What's the layout of your home?  My dh worked from home about 10 years before the pandemic.  At first his office was everywhere.  Computers were everywhere.  We solved the problem by turning the dining room into a kid bedroom and putting DH upstairs in the small bedroom.  It just worked out that way since we needed to move DS to the ground floor for accessibility.  Dh's office is a disaster, but it has a door.  You need a door and to write off that space.  If he's anything like my DH, he will never just decide to completely organize it one day.  The best my husband does is move piles and sweep occasionally. It is what it is.  That room pays for the rest of the house.

So, what's your blueprint.  Is there a guest room you can give up.  It would be less disruptive day-to-day if guests crashed in the family room.  Can you install pocket or barn doors on the space.  If you want to maintain the light, you can do a frosted glass situation.  Would covering the walls with bookcases that have doors help? Or would he leave them all open all the time?  Is there any other place with light that you can block off easier?  Can you put a large egress window in the basement and move him down there? 

We started with Dh in the master bedroom.  It made sense at first because we don't really use that room during office hours, but hs job requires SO MANY darned computers that it was impossible to sustain.  Would he consider investing in some sort of out building like a large shed that you can heat?  He needs the space and you need to not see it.  

Have your read "Becoming?"  Hearing Michelle Obama describe her husband's office . . . no matter where they lived, as The Pit might be what made me give up.  With every resource in the free world that man can't keep a neat workspace.  I quit.  I just close the door and quit.  I'm not even a neat freak.  Dh is just THAT bad.
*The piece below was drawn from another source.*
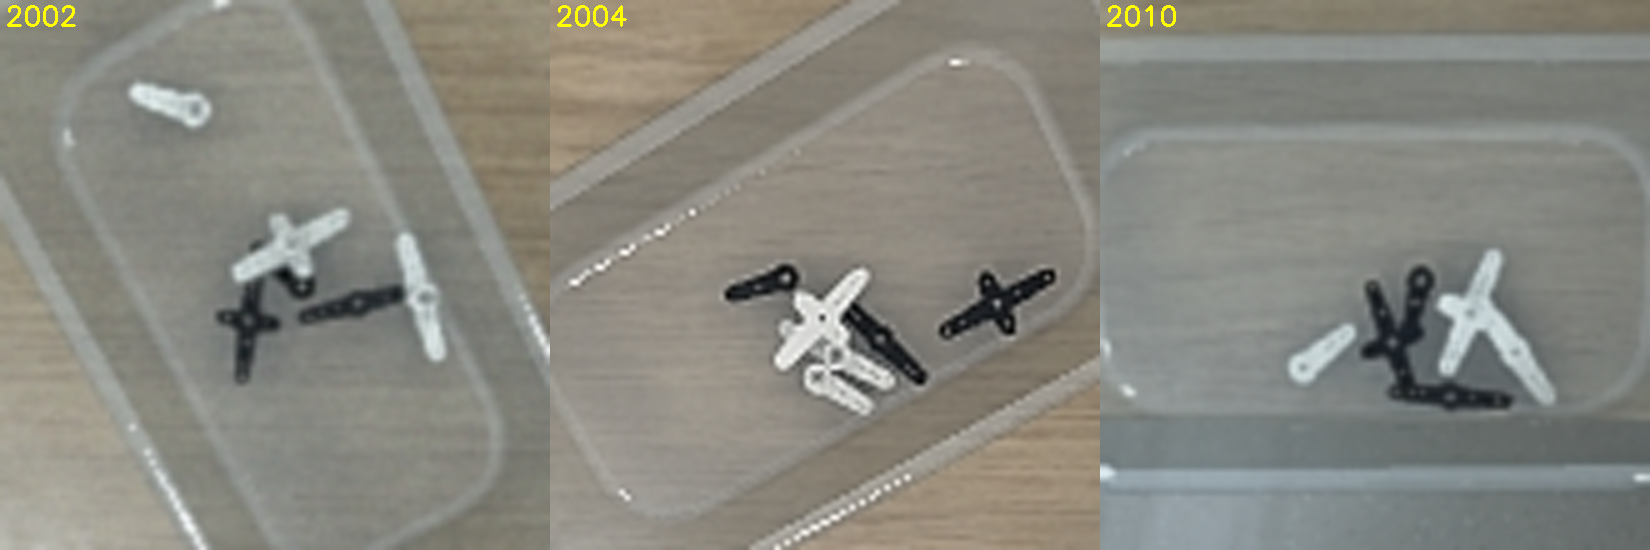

100 years ago when we first started homeschooling, I picked up a book by Vicky Caruana called The Organized Homeschooler. One of the first exercises in the book was to walk through each room of your house and, forgetting what it was called on the floorplan, make a list of possible uses of the space. The dining room could be an office, a kids bedroom, a homeschool room. The breakfast nook could be a library. an upstairs bedroom could be a home office or the homeschool room. This was an especially helpful idea since I needed to accommodate a grand piano, a homeschool classroom, and my husband‘s office because he has always worked from home. Seriously you don’t have to use any of the rooms the way the builder says they’re supposed to be used except for those that have fixtures like the kitchen and bathrooms.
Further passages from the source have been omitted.